IGLULIK – A priest facing six 30-year-old sex-related charges stemming from his time in Iglulik turned himself in to Belgian police last week.

NNSL photo/graphic

Eric dejaeger: Priest arrested in Belgium and charged with sex-related crimes in Iglulik.

Eric Dejaeger, 63, was a priest in Iglulik in the late ’70s and early ’80s. He is facing three counts each of buggery and indecent assault for incidents alleged to have occurred between Sept. 26, 1978 and Aug. 9, 1982 at or near the hamlet of Iglulik, according to his arrest warrant issued April 22, 2002.

The warrant was issued as Dejaeger was out of the country when charged, having not even made his first court appearance, said Barry McLaren, the chief federal prosecutor for Nunavut. He added some of the complainants were minors at the time of the alleged offences.

“We still have an open file on him and it’s an open case,” he said.

The federal justice department has not yet filed an extradition request to bring Dejaeger to Canada to face the charges.

“There are discussions going on between the department of justice and the Belgium authorities about whether extradition is a possibility,” said McLaren.

Iqaluit RCMP Sgt. Jimmy Akavak said the Nunavut Crown’s office, the territorial and federal departments of Justice and Belgian authorities are working together to try to extradite Dejaeger back to Canada.

“It will be up to Canada and Belgium to decide, at the end of the day. There are court cases to be dealt with in Canada, here in the North and that’s the ultimate plan,” Akavak said.

“That’s a step forward, in a way. At least authorities know where he is. I am sure Belgium police are keeping an eye on where he is. At least that’s a beginning.”

Father Tony Krotki, the Catholic priest who has been at St. Stephen’s Church in Iglulik for the past nine years, said he had heard of the allegations against Dejaeger when he came to do his ministry in the community.

Krotki said he believed when he began serving in Iglulik it might be difficult for him as perhaps he would remind the community of Dejaeger.

“I see those people (the complainants) in the church, some of them very often. So that means that they have been able to bring closure and forgiveness.
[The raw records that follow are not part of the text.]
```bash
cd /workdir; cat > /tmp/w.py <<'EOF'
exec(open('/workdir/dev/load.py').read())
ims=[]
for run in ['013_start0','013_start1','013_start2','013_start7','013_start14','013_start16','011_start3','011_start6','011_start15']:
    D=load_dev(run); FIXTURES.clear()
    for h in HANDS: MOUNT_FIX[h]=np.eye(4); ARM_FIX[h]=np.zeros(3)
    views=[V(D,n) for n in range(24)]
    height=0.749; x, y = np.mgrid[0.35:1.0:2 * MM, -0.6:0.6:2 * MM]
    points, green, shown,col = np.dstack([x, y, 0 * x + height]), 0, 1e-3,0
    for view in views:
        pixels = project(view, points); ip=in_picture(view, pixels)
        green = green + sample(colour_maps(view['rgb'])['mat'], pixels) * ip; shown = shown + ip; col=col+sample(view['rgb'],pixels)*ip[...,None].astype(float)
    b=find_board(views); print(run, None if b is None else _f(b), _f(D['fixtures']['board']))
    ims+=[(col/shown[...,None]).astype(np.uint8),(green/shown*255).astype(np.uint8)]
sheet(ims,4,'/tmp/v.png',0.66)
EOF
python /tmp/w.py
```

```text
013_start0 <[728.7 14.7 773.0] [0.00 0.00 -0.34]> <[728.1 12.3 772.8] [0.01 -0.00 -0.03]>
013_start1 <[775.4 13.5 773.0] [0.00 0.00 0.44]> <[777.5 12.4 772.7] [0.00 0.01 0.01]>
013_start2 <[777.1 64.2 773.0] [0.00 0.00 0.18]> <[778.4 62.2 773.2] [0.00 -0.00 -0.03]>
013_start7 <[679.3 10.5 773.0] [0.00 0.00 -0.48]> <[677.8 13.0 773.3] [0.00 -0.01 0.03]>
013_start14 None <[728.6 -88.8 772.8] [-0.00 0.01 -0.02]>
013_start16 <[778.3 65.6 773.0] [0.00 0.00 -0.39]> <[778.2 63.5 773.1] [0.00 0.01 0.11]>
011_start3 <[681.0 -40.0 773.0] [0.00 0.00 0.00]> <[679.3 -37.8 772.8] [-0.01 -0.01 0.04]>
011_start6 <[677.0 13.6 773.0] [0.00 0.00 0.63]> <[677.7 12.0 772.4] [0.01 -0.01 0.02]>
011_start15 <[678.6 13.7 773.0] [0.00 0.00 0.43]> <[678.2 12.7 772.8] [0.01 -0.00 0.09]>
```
Some others might not,” he said.

Since the news broke of Dejaeger’s contact with Belgian police, Krotki said he has not heard any comments.

“Not one of them has been talking to me about it, ever,” he said of the complainants. “I don’t know what to really think about it, unless they will come and express their thoughts on it or their feelings.”

No one has spoken to the hamlet office regarding this issue, said Celestino Uyarak, the acting senior administrative officer.

“To this day, this office has not received any comments or complaints,” he said. “But the community is just starting to find out about the story and I am sure someone is not too happy about this.”